Pressure water-storage device sealing structure

[0018] Example 1

[0019] Example 1 is basically as attached figure 1 with figure 2 Shown: a sealing structure of a pressure water storage device, including a housing 10, an elastic liner 20 and a pipe joint body 30. The elastic liner 20 is located in the housing 10, and an inflatable cavity 11 is formed between the two. An opening is provided at the upper end of the housing 10 , The upper end of the elastic liner 20 is provided with a water outlet, which is located in the opening; the pipe joint body 30 is provided with a water inlet channel 31, a water outlet channel 32, and an air filling port 33. The water inlet channel 31 and the water outlet channel 32 are the same as the water outlet Connected, the pipe joint body 30 is connected to the upper end of the housing 10, and the elastic inner liner 20 is pressed against the upper end of the housing 10. The outer edge of the upper end of the housing 10 is provided with a first annular groove, and a first sealing ring 40 is provided in the first annular groove The inner wall of the opening of the housing 10 is provided with a second annular groove, and the second annular groove is provided with a second sealing ring 50; the first sealing ring 40, the second sealing ring 50 are both provided with an expansion chamber 41, and the first The sealing ring 40 and the second sealing ring 50 are provided with air inlets communicating with the expansion chamber 41; the casing is provided with air passages 60 communicating with the air inlets of the first sealing ring 40 and the second sealing ring 50 respectively.

[0020] In this embodiment, the first sealing ring 40 and the second sealing ring 50 are annular.
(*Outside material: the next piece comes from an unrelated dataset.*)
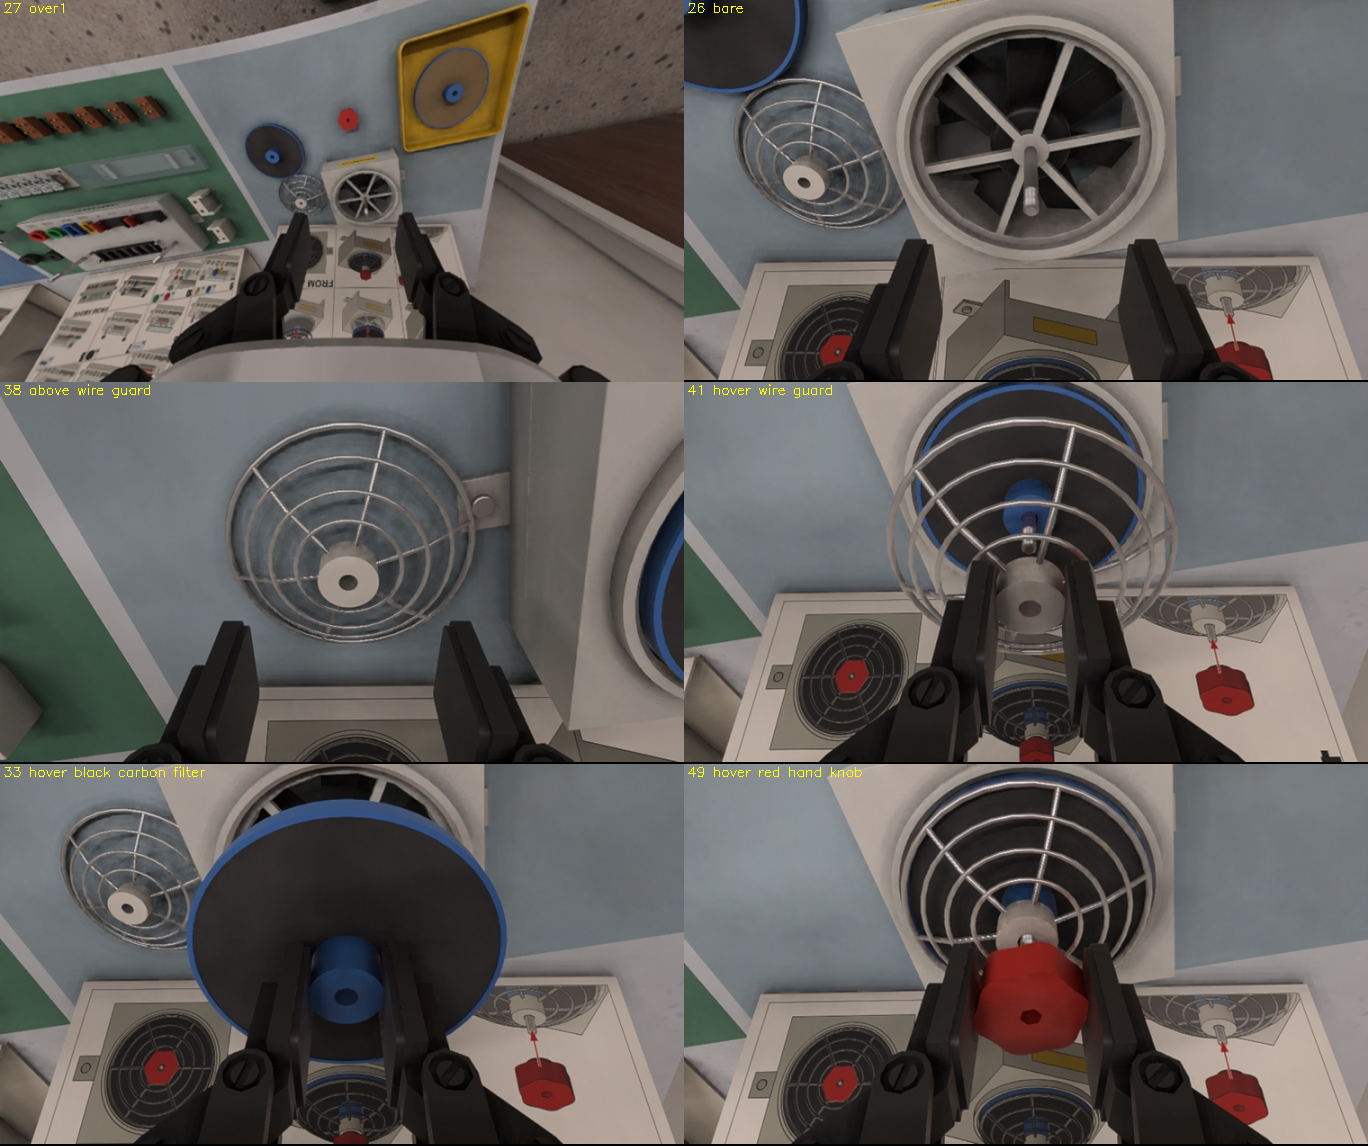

The ring-shaped sealing ring will not roll during use, so that the air inlet holes on the first sealing ring 40 and the second sealing ring 50 can always be connected with the air passage 60.

[0021] In this embodiment, the first sealing ring 40 and the second sealing ring 50 are arranged with three air inlet holes at equal intervals along their circumferential direction. The three equally spaced air intake holes can expand the first sealing ring 40 or the second sealing ring 50 uniformly, and the sealing effect is good.

[0022] Example 2

[0023] Such as image 3 As shown, the difference from Embodiment 1 is that this embodiment also includes a controller 70, an audible and visual alarm 80, and a pressure sensor 90 for detecting the pressure in the inflatable cavity 11. The pressure sensor 90 and an acousto-optic alarm 80 Both are electrically connected to the controller 70. The pressure sensor 90 can detect the pressure in the inflatable cavity 11 in real time. When the compressed gas in the inflatable cavity 11 leaks and the water storage device drains, the drain pressure becomes smaller, which will affect the drain process; in the same state (such as water injection) Upon completion or after the drainage is completed), the pressure sensor 90 detects that the pressure in the inflation chamber 11 has decreased, and transmits a signal to the controller 70. The controller 70 controls the external inflation device to inflate into the inflation port 33 to ensure water storage. Normal use of the device. When the pressure sensor 90 detects a large pressure change in the same state, the controller 70 controls the sound and light alarm 80 to give an alarm, so that the staff can detect the gas leakage in the inflatable cavity 11 in time.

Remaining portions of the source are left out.